The SDNY U.S. Attorney’s Office has targeted several labs and their principals for False Claims Act violations arising out of reimbursements for COVID-19 testing services. In a complaint filed on June 13, the government sued LabQ Clinical Diagnostics, Dart Medical Laboratory, Community Mobile Testing, and their CEO, Moshe Landau.
In response to the COVID pandemic, Congress mandated that private health insurers cover COVID-19 testing and required government health care programs to also cover such testing. For uninsured persons, Congress appropriated funds for a federal program to reimburse health care providers furnishing COVID-19 testing to uninsured persons (the “Uninsured Program”), administered by an agency within the Department of Health and Human Services. Before seeking reimbursement, however, COVID-19 testing providers were required to confirm that the patients were uninsured and no one else would pay for the testing.

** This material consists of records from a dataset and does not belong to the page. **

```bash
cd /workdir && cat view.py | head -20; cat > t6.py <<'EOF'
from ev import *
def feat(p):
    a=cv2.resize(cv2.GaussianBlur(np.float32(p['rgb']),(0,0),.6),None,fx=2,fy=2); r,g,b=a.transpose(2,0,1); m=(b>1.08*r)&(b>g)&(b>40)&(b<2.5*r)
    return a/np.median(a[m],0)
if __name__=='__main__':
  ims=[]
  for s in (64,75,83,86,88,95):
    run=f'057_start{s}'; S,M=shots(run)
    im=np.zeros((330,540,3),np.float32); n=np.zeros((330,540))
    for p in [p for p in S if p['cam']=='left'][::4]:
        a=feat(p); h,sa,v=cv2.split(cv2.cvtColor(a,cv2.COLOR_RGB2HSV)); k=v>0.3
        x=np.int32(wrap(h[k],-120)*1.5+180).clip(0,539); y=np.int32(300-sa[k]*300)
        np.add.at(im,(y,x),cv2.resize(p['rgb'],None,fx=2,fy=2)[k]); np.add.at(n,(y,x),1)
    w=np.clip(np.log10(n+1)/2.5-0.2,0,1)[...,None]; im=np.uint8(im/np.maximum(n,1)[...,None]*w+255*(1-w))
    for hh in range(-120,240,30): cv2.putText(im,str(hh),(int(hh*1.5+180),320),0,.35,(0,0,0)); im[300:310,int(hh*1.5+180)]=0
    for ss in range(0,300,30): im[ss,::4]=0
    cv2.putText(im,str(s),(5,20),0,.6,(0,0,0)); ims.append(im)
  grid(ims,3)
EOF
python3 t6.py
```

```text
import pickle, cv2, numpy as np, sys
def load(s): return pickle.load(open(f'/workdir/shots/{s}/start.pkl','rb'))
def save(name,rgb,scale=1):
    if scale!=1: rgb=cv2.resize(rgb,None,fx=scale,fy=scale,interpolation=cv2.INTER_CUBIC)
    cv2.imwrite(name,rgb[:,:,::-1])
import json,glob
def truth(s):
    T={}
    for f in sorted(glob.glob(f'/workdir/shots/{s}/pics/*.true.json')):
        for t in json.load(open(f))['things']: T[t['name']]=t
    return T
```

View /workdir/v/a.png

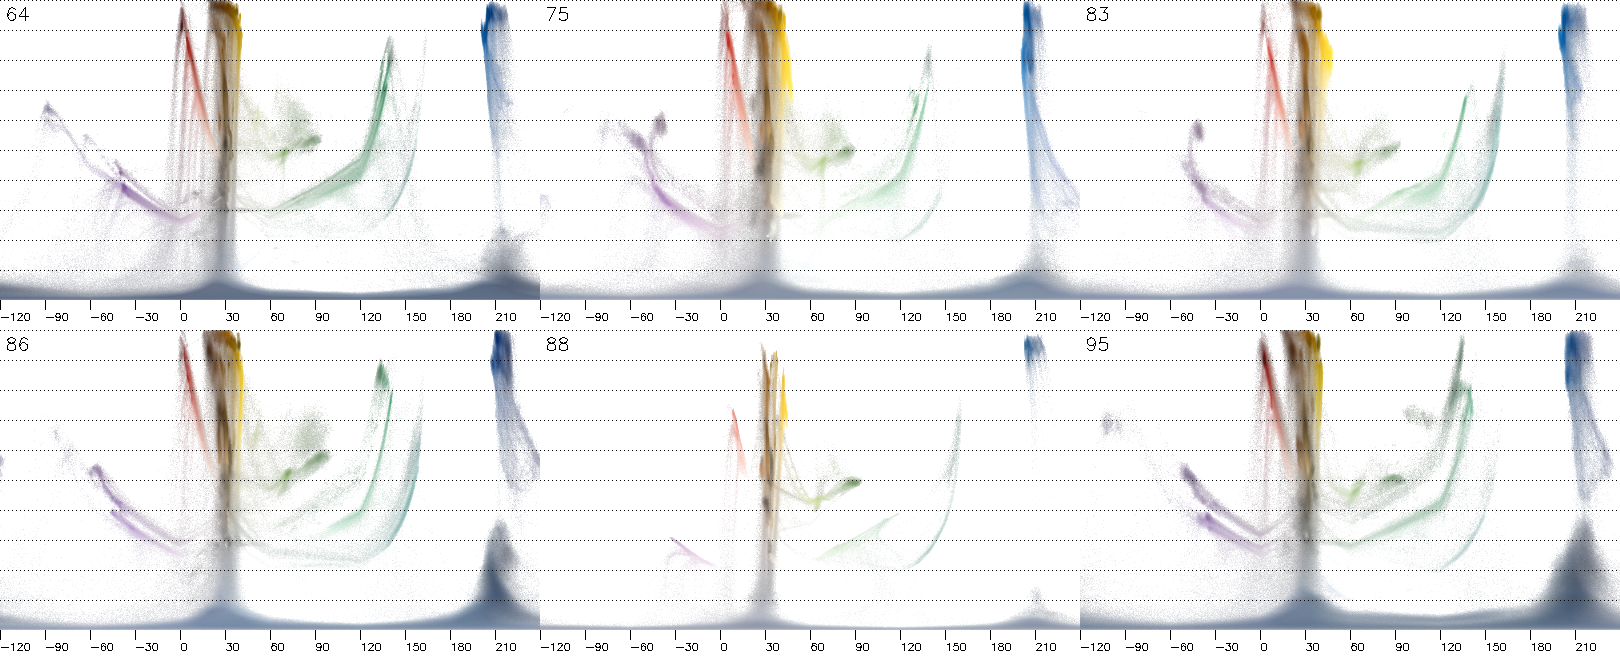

The government alleges that the defendants violated the Uninsured Program and the False Claims Act by submitting claims when the testing had been or would be reimbursed by another payment source, and/or when the testing was provided to people who had health coverage. Defendants allegedly billed for testing actually paid by other organizations, discouraged patients from providing insurance confirmation, and submitted claims where their records showed the patients had health coverage.
Defendants’ testing business expanded dramatically during COVID-19, and from May 2020 to March 2022, LabQ and Dart Medical received approximately $130 million from the Uninsured Program. Community Mobile Testing operated over 100 “LabQ Mobile Testing Sites” in New York City from 2020 through 2022. Once the federal program’s funds were exhausted, however, Landau allegedly instructed LabQ employees to drastically cut all payrolls because the business could not continue without the Uninsured Program.
The complaint alleges specifically that:
- LabQ, Dart Medical, and Landau double-billed the Uninsured Program and other health care payors for the same testing;
- LabQ and CMT employees frequently told patients that LabQ did not need insurance information;
- LabQ, Dart Medical, and Landau submitted claim for patients for whom they had insurance information; and
- LabQ, Landau and Dart Medical sought reimbursement from the Uninsured Program for patients with health care coverage where they believed the insurer might deny claims for reimbursement.
The government has been aggressively pursuing fraud claims related to COVID pandemic funding, and in this case is asserting public harm because the funds improperly taken by defendants depleted the funds Congress made available for uninsured persons during the pandemic. The defendants’ responses to the complaint will be due in mid-August.